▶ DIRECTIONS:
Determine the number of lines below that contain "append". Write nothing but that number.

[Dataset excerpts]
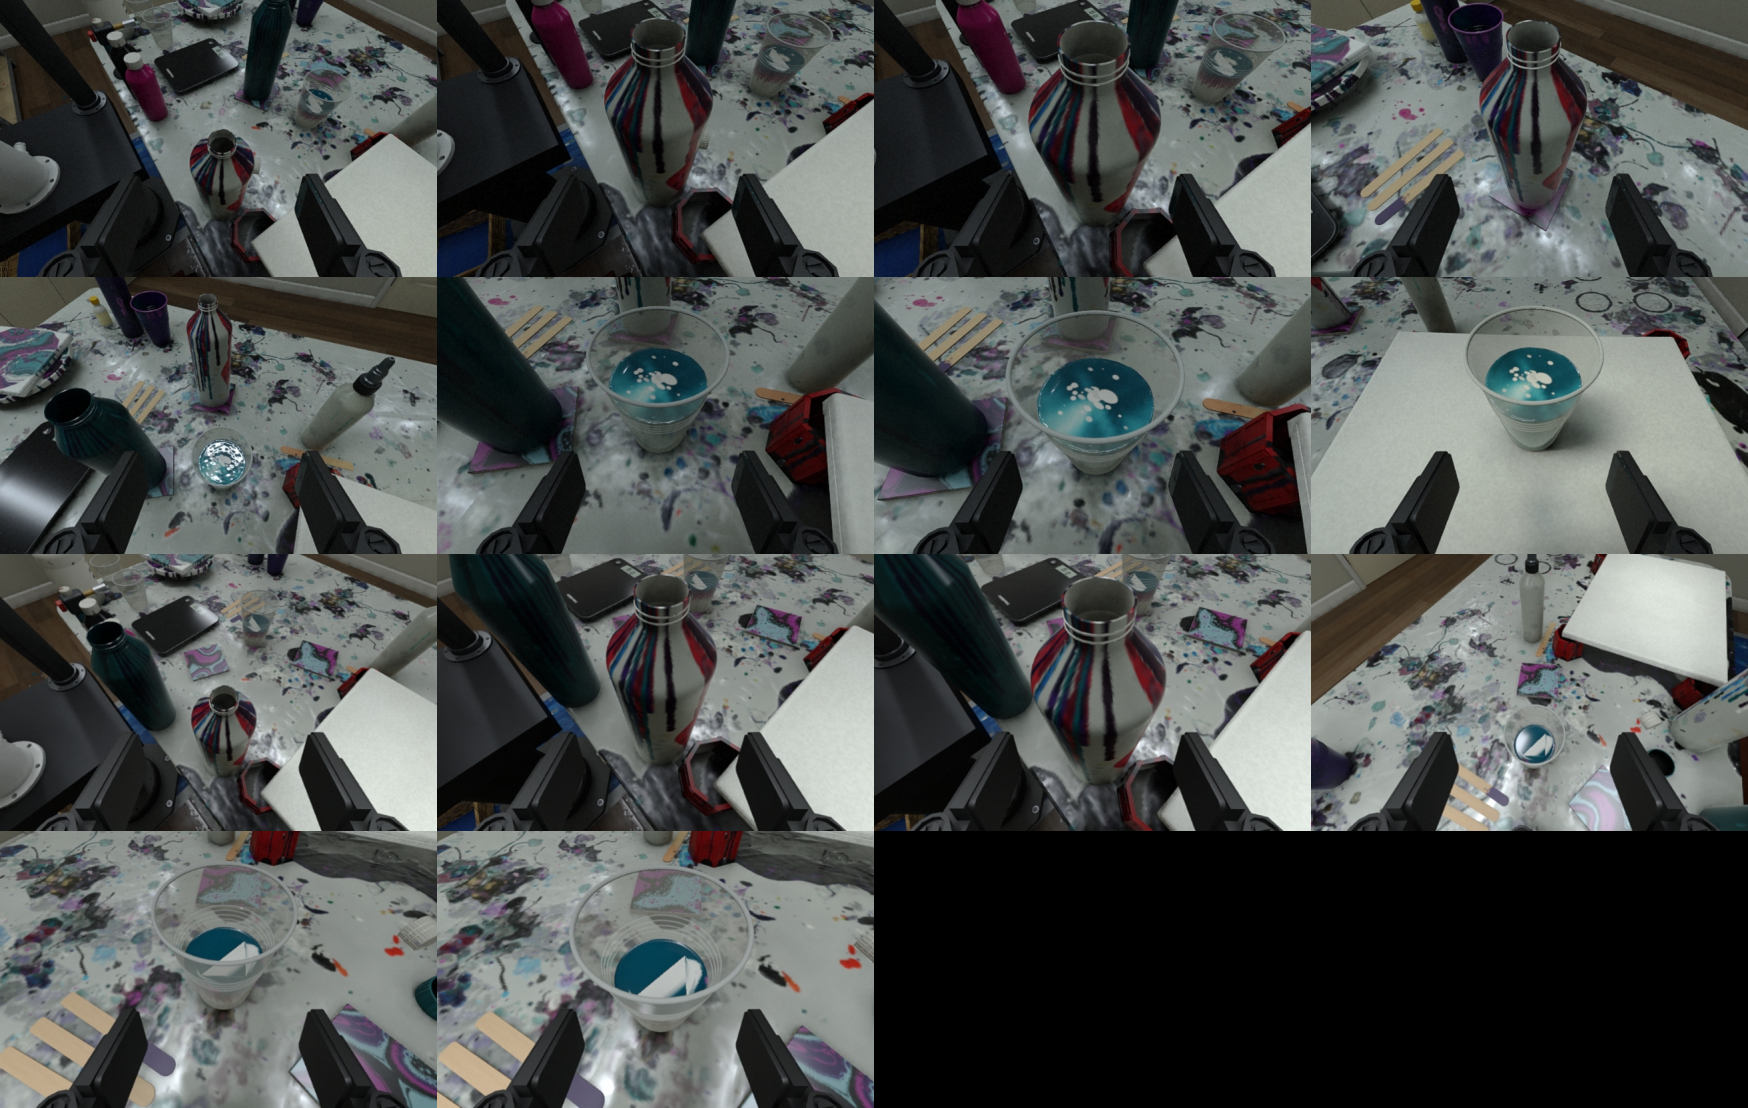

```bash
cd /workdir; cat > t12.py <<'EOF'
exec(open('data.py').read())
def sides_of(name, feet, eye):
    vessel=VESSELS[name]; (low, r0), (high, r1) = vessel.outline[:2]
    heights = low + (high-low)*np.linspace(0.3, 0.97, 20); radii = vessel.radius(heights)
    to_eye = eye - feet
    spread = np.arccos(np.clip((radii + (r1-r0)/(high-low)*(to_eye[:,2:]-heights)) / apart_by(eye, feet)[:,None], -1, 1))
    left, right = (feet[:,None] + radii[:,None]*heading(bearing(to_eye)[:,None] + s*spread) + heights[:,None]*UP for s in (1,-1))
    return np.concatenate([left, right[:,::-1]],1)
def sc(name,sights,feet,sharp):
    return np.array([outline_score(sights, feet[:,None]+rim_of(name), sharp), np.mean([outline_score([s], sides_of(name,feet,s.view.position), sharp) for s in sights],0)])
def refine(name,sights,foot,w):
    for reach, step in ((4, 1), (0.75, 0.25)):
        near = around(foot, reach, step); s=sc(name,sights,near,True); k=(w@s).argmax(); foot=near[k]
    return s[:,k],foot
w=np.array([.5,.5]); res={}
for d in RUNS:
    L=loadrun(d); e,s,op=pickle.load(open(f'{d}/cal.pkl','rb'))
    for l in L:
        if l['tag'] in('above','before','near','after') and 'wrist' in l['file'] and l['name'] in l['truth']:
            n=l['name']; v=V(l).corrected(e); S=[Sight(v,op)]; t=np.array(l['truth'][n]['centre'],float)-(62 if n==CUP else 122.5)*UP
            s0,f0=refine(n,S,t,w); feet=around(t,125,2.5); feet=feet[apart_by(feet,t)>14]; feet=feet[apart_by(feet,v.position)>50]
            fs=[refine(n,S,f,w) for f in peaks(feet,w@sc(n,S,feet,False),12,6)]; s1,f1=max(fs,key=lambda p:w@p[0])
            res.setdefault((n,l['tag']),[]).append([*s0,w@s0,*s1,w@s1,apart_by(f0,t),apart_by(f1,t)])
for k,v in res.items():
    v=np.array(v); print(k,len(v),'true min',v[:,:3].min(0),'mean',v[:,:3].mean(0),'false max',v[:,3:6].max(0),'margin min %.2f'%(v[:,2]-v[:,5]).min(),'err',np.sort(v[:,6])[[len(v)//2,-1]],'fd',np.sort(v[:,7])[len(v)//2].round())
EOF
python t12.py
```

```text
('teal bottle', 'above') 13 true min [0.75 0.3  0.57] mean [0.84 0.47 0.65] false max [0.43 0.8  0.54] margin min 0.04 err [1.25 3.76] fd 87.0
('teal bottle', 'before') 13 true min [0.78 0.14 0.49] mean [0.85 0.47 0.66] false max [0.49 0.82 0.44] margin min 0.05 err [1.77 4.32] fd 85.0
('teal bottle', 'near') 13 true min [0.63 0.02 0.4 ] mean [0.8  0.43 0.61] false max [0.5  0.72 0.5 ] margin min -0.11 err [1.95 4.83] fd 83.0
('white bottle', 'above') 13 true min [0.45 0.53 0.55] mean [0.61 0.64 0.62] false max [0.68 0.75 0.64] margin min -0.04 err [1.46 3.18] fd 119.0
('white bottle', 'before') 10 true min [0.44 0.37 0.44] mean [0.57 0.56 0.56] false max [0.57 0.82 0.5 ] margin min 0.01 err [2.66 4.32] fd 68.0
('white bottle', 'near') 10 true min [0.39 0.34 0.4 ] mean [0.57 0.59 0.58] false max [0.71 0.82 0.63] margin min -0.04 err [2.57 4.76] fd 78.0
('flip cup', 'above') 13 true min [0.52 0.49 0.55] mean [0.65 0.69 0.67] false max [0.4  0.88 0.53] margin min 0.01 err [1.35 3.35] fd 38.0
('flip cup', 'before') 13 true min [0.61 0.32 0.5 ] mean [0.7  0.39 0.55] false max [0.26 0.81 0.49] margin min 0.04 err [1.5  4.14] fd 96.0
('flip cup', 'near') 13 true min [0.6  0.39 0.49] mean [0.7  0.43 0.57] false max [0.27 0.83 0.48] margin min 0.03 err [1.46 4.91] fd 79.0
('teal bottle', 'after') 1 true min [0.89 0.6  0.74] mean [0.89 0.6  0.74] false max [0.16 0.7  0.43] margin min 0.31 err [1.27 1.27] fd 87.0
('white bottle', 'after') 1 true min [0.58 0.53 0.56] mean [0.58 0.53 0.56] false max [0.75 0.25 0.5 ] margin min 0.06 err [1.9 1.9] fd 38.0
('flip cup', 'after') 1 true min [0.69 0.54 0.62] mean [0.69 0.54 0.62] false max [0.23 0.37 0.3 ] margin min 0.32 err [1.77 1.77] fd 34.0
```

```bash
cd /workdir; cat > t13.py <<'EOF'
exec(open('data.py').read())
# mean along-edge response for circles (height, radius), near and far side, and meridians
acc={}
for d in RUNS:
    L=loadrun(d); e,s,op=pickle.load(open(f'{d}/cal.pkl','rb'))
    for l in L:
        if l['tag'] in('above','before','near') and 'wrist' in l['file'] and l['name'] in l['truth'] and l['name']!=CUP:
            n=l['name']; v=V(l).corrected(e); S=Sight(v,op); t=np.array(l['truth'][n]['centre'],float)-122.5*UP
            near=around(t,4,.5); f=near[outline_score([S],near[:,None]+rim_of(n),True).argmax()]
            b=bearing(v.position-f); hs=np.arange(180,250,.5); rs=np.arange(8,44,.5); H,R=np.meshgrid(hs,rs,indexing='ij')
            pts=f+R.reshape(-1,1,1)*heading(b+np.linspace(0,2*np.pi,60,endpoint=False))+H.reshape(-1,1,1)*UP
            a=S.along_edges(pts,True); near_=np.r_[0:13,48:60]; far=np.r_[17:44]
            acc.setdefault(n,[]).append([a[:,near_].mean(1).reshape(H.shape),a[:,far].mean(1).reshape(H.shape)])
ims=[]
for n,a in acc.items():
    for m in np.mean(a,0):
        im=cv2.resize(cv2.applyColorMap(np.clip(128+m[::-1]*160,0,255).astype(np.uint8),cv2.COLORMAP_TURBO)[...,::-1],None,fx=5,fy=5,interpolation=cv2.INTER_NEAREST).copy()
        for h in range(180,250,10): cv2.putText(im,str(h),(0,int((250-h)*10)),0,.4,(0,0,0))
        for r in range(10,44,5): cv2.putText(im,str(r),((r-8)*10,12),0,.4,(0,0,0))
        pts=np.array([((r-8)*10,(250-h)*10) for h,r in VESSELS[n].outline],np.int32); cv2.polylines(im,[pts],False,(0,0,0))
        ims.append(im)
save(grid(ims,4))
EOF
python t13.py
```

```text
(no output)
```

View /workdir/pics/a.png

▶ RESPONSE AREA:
3